I have the following code:

verify(javaCompiler, times(1)).writeJavaAndCompile(any(ContractCompilationUnit.class), eq(outputDirectory));
verify(javaCompiler, times(1)).writeJavaAndCompile(any(ParamCompilationUnit.class), eq(outputDirectory));       

and my code is the following:

javaCompiler.writeJavaAndCompile(new ContractCompilationUnit(), outputDirectory);
javaCompiler.writeJavaAndCompile(new ParamCompilationUnit(), outputDirectory);

The code is failing, as it seems that the 1st verify sees that there were 2 calls to javaCompiler.writeJavaAndCompile().
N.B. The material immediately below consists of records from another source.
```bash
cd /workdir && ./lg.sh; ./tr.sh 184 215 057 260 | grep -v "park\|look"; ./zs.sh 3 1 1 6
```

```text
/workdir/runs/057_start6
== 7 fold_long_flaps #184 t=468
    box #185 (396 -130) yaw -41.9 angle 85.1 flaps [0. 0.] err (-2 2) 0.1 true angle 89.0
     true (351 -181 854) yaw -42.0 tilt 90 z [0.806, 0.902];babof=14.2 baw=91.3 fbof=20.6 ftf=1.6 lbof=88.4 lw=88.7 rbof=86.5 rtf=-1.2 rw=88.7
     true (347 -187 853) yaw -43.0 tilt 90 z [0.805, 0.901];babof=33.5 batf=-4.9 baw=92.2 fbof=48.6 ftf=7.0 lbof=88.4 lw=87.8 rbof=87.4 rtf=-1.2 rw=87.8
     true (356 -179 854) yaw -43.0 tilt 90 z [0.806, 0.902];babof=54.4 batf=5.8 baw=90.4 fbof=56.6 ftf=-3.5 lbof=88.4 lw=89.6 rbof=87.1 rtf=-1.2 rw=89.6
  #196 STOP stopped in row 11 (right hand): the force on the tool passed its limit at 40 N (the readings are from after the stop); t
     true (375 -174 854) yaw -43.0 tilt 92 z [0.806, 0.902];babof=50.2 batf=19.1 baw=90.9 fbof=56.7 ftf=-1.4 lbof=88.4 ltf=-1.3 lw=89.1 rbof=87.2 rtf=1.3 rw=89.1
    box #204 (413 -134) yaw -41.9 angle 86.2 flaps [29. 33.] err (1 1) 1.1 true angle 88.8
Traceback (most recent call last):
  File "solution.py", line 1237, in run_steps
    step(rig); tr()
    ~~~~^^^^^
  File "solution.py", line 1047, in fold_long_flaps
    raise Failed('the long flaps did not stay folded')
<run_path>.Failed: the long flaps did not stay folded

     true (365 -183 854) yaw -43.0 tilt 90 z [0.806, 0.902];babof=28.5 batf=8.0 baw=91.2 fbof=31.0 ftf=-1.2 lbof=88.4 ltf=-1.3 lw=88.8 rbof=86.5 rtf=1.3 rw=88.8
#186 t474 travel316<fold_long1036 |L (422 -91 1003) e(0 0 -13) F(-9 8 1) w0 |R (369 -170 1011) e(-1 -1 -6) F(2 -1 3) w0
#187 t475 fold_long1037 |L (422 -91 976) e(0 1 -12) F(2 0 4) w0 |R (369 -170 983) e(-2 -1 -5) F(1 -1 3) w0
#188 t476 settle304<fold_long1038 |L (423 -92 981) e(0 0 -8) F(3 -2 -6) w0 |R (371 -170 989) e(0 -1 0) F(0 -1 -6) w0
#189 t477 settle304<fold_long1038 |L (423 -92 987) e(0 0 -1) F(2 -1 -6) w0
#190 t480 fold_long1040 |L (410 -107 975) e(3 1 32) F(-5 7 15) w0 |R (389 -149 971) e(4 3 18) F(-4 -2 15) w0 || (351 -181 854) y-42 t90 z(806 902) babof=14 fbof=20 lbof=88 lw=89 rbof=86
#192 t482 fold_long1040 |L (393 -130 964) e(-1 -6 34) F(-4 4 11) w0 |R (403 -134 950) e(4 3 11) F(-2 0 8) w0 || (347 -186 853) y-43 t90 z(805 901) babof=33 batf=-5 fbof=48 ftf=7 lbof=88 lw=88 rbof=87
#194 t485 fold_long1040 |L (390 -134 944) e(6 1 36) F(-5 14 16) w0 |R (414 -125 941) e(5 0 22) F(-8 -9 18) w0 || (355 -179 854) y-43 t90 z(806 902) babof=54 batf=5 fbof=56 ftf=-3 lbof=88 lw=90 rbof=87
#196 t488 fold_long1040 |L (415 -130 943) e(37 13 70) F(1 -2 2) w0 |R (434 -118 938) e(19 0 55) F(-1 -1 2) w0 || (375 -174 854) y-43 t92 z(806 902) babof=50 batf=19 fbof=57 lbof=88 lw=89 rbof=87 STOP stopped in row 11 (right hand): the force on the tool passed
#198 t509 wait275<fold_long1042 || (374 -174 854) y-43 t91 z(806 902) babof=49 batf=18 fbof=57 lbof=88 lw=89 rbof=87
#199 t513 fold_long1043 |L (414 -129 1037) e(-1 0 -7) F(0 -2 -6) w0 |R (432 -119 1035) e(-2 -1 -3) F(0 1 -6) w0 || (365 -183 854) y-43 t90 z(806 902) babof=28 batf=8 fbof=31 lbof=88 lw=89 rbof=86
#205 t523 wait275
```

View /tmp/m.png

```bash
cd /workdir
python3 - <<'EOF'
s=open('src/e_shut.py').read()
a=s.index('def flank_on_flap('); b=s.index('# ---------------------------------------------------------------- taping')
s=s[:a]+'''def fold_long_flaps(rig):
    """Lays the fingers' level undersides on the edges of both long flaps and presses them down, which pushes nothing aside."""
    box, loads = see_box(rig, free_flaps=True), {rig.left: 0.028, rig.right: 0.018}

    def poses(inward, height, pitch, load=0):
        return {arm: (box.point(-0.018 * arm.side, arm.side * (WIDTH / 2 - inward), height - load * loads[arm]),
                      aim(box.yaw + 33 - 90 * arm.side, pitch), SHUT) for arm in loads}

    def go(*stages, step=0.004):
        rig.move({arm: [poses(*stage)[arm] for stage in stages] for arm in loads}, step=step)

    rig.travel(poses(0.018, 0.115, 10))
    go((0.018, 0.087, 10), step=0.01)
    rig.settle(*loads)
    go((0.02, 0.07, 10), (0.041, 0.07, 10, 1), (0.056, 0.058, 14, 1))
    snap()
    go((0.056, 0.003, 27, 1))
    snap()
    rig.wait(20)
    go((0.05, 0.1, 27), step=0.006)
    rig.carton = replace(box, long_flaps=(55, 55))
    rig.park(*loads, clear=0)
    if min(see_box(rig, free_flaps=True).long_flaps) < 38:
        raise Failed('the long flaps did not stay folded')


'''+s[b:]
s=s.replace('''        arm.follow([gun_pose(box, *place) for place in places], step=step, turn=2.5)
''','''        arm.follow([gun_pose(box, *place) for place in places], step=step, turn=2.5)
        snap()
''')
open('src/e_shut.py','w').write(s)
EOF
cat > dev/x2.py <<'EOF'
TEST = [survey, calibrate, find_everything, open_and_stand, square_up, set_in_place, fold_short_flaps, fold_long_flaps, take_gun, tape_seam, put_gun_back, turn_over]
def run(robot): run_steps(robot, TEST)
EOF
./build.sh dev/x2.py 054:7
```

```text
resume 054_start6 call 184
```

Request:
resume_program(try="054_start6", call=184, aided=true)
It is failing to realize that there was only one call of type ContractCompilationUnit type.

What's the standard procedure to avoid this behaviour (other than having to write my own matcher)?

like image 934
devoured elysium Avatar asked Feb 20 '12 08:02

devoured elysium


1 Answers

The documentation shows that this is the known behaviour:

Any kind object, not necessary of the given class. The class argument is provided only to avoid casting. Sometimes looks better than anyObject() - especially when explicit casting is required

Alias to anyObject()

This method don't do any type checks, it is only there to avoid casting in your code. This might however change (type checks could be added) in a future major release.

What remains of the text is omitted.